Each NioEventLoop corresponds to a thread and a Selector. The NioServerSocketChannel will actively register with a Selector of a NioEventLoop, which is responsible for event polling.

Outbound events are request events. The initiator is Channel, and the handler is unsafe. Outbound events are notified through an unsafe event, and the propagation direction is from tail to head. The initiator of an Inbound event is an unsafe event. The handler of an event is a Channel, which is a notification event. The propagation direction is from beginning to end.

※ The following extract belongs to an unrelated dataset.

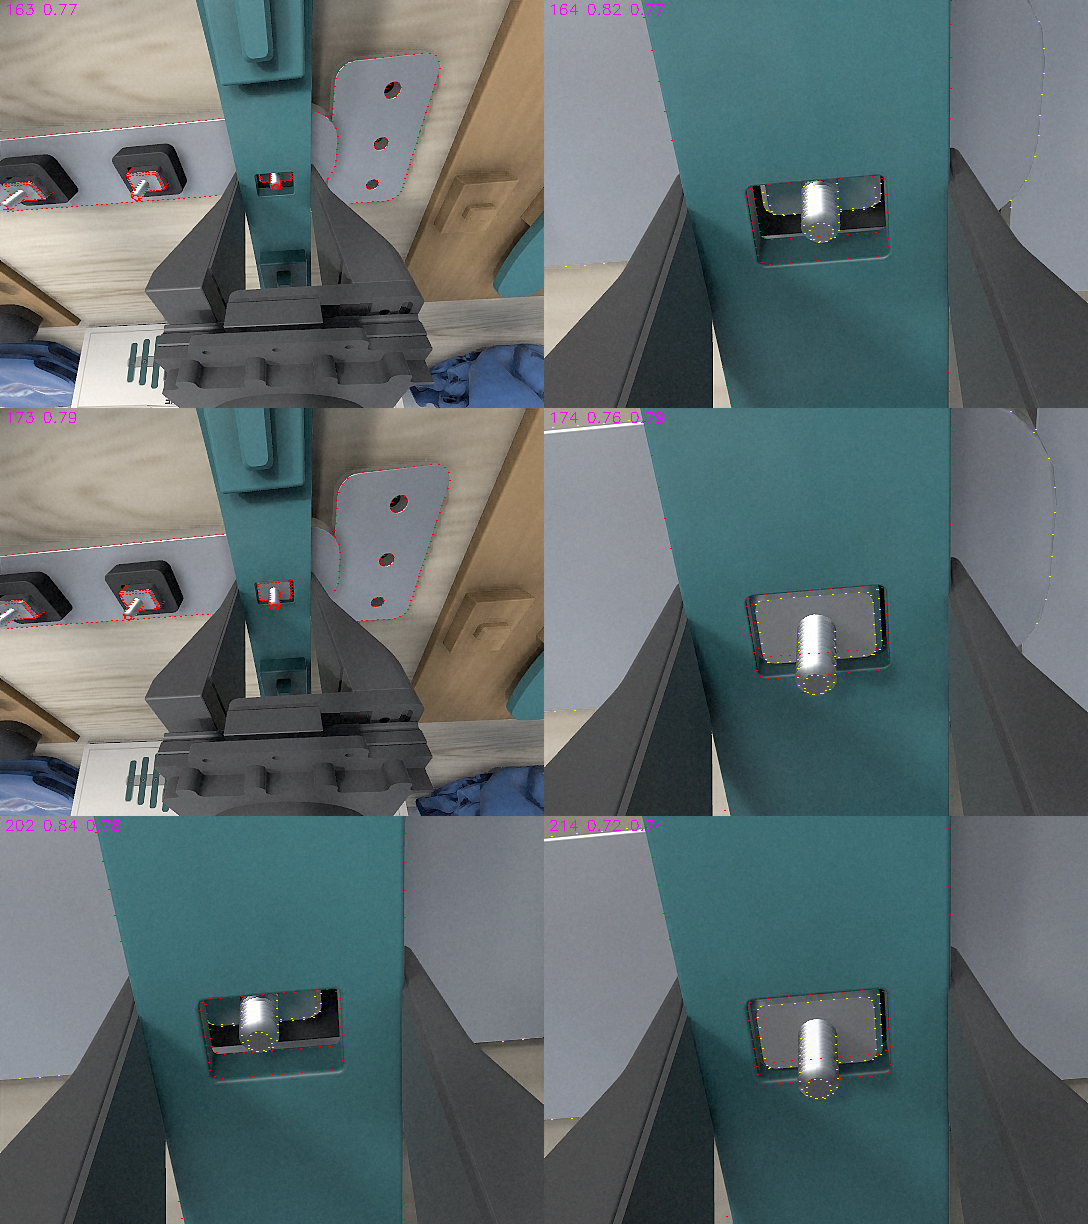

For the memory management mechanism, a large Chunk of memory Arena will be pre-applied for. Arena consists of many chunks, and each Chunk consists of 2048 pages by default. Chunk organizes pages in an AVL tree, with each leaf node representing a Page and the middle node representing an area of memory, and the node itself records its offset address across the Arena. When the region is allocated, the marker bits on the intermediate node are marked, indicating that all nodes below the intermediate node have been allocated. The poolChunkList allocates memory larger than 8K, and PoolSubpage allocates memory smaller than 8K, which splits a page into multiple segments for memory allocation.

ByteBuf supports automatic capacity expansion (4M), ensures that the PUT method will not throw exceptions, and realizes zero-copy through the built-in compound buffer type. There is no need to call flip() to switch the read/write mode; read and write indexes are separate; Methods chain; Use counting based on AtomicIntegerFieldUpdater for memory collection; PooledByteBuf uses a binary tree to implement a memory pool that centrally manages the allocation and release of memory without creating a new buffer object for each use. UnpooledHeapByteBuf creates a new buffer object each time.